The Last Beach Towel

The Last Beach Towel

In all the years of spending family time on the Alabama coast and in the cabin overlooking Boggy Branch, the washing and folding of beach towels has always been and always will be on the bottom of the list of chores.  Possibly the task represents a time of closure and signifies that our time spent together in the Summer time on the Alabama coast has come to a close. When all is said and done with the goal of departure and as the cabin takes on a melancholy blanket of silence and when all have departed, waved good bye through open car windows, I postpone the washing and drying of all those multicolored beach towels.  I suppose those beach towels mark and mirror the movement of the week.

The rooms can be cleaned, the boats scrubbed and buttoned up, the fishing tackled hosed down, but the pile of wet and sandy, mildewed beach towels stay put and stare at me.  The pile is high and it calls to me but I tiptoe past it, dreading the conquering.

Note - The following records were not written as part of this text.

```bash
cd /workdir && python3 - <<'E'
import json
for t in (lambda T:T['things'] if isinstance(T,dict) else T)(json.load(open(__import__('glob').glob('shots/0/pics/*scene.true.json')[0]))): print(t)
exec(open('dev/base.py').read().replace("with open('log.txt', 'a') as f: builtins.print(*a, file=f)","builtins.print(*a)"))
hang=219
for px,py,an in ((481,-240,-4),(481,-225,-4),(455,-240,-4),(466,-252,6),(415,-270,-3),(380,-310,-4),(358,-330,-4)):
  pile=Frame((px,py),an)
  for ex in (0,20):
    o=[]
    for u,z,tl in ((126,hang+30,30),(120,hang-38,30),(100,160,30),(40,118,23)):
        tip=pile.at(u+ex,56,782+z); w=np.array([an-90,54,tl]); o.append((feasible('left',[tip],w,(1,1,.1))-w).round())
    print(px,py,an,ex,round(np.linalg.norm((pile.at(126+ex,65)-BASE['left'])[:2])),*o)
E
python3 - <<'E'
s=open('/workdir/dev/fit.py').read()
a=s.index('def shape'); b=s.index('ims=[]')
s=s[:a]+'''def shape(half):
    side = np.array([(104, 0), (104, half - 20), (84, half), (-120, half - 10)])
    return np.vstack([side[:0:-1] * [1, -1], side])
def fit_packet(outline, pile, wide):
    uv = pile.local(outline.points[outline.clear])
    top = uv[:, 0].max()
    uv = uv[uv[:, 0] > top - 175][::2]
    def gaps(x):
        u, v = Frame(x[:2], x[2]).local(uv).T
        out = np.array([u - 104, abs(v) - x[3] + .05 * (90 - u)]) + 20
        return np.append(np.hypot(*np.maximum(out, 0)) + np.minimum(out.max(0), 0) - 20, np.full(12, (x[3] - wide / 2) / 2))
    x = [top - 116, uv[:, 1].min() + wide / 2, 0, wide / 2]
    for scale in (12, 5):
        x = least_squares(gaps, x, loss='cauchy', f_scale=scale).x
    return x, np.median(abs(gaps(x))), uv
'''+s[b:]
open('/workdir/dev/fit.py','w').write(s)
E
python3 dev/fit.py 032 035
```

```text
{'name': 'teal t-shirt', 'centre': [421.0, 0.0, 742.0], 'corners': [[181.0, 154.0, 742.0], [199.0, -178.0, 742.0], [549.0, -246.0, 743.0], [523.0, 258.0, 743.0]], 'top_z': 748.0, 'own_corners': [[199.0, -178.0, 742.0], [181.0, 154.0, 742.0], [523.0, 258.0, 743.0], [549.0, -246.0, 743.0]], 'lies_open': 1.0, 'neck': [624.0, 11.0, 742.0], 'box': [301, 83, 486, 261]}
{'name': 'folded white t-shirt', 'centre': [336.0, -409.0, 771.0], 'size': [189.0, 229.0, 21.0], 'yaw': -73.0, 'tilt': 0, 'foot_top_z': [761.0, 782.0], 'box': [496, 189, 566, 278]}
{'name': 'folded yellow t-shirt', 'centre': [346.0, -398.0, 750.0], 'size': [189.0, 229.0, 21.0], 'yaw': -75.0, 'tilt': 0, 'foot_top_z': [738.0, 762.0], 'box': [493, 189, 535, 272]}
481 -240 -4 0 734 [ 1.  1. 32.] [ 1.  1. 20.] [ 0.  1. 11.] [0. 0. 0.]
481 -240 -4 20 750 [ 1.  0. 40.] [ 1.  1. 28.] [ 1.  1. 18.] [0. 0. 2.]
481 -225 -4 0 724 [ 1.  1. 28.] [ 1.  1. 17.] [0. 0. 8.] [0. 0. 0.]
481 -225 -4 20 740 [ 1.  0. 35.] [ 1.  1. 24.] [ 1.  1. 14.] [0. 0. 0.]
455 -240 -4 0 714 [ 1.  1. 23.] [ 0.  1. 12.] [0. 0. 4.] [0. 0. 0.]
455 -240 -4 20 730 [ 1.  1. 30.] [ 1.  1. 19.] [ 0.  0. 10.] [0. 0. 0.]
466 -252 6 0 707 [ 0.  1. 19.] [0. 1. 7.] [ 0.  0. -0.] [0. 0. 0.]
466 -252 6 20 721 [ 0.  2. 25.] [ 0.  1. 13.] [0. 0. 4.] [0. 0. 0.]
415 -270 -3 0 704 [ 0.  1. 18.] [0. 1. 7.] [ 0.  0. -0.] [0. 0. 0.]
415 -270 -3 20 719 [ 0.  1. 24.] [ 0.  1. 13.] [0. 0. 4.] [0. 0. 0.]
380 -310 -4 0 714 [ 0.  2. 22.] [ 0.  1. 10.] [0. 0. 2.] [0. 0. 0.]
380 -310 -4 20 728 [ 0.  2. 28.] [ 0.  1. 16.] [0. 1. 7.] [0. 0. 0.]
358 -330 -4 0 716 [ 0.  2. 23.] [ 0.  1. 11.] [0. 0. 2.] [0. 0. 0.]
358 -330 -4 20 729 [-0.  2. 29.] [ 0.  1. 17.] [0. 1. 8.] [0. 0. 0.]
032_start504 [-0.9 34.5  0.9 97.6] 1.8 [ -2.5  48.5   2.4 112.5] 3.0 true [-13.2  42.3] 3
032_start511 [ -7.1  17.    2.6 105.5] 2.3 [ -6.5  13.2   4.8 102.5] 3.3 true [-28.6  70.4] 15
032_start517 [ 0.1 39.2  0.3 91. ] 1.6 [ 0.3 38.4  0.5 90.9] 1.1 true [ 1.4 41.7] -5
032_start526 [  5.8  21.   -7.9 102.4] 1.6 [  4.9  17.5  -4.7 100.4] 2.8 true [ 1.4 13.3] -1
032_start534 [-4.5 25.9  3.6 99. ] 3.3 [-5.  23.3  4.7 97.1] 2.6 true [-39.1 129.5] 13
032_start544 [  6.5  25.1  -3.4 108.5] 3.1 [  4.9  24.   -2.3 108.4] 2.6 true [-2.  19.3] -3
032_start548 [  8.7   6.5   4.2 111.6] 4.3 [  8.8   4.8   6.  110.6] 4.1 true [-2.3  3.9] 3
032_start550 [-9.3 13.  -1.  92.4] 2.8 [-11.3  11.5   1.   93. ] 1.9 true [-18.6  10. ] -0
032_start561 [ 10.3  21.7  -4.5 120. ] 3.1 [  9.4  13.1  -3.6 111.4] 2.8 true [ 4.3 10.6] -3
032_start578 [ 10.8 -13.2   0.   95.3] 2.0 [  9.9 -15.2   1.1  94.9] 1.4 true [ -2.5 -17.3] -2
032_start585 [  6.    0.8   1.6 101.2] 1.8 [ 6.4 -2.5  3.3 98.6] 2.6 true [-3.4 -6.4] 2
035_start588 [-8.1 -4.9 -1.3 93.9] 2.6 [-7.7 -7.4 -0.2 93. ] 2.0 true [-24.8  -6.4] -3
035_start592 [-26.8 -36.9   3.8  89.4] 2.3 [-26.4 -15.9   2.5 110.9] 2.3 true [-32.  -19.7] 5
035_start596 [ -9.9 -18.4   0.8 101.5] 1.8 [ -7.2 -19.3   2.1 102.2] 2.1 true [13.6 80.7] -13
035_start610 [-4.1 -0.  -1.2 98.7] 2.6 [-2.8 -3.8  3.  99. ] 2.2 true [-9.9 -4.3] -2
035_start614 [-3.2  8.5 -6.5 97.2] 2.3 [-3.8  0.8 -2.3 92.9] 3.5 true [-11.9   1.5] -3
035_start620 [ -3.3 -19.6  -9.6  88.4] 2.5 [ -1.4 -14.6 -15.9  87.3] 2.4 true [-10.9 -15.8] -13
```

I move throughout the cabin organizing the spaces once filled with busy and happy motion and by the close of the day, I fold and roll up the last beach towel, clean, warm, smelling fresh. The week is over, the family has departed and our time shared on the Alabama coast has come to an end. The last beach towel is in place and so are the memories.

Last Day of Hurricane Season

Last Day of Hurricane Season

It is November 30th, the last day of hurricane season, and it is a warm night.  I wander down towards the water's edge, being pulled by the opportunity, being pulled by the good bye, I see the lights from across water's way, but, they are full timers, and I am a part timer, they have no need to grasp the waning of the full moon or the stillness of the night sky and the quietness of the air, for, they can come out tomorrow night, and I can not.

I pause to listen to the river's movement and I close my eyes on the listening of the sensory gift of a lone fish jumping.  I watch the clouds joining their merger of a blanket of cotton candy all hued with gray and white.  I look about at the frozen motion of the water, so strange, so still, so warm for this time of year, or maybe not, maybe it is stunning to me for I have never been here before on the eve of December and the ending of hurricane season, I have been elsewhere, bustling and busy with nothing that is so dramatic and necessary as this evening here.

I mark my footsteps and my passing of age to age with the seasons on this shore line, here are the seasons of my life and my growth and my thoughts, and my parents and grandparents, my pain and my happiness, my reflections and all else are on this shore line.  I think how one man or woman can be so drawn to a certain place, be it sky scrapers and pent houses, be it towering majestic mountains covered with snowy peaks,  be it vast and desert like tumble weeks that go farther than the eye can see, be it noise and exhaust but the thrill of a place that never sleeps...but, oh, the wonderful lucky star.


And for me, and if no one else knows the lucky star, it is sufficient in itself for me.  I want to wander again, against my judgement for the night is deep into time of slumber, but the pull comes again, calling me, telling me, you can hug the river now, and listen to its voice, and again at day's break, but as if the first time and the last time, I shall say goodbye in the morn's sunrise.

A path was designed and I did notice at the time, I was destined and in twined by those before me, and I stood as a child in the shadow mirroring the one standing before me.  I was floating out there like a crab trap in the Bay, unclaimed but waiting, and destiny would find me my home and set my anchor and tie my ropes and pull me in, wrapping me up with the salty air and spray and leading me back to the river's edge to claim my destiny and my key to feeling the heavens above with their sailors sky and the waves beneath my barefoot steps of knowing a piece of life that is sufficient in itself, however simple and undescribed by most or never understood but to only a few.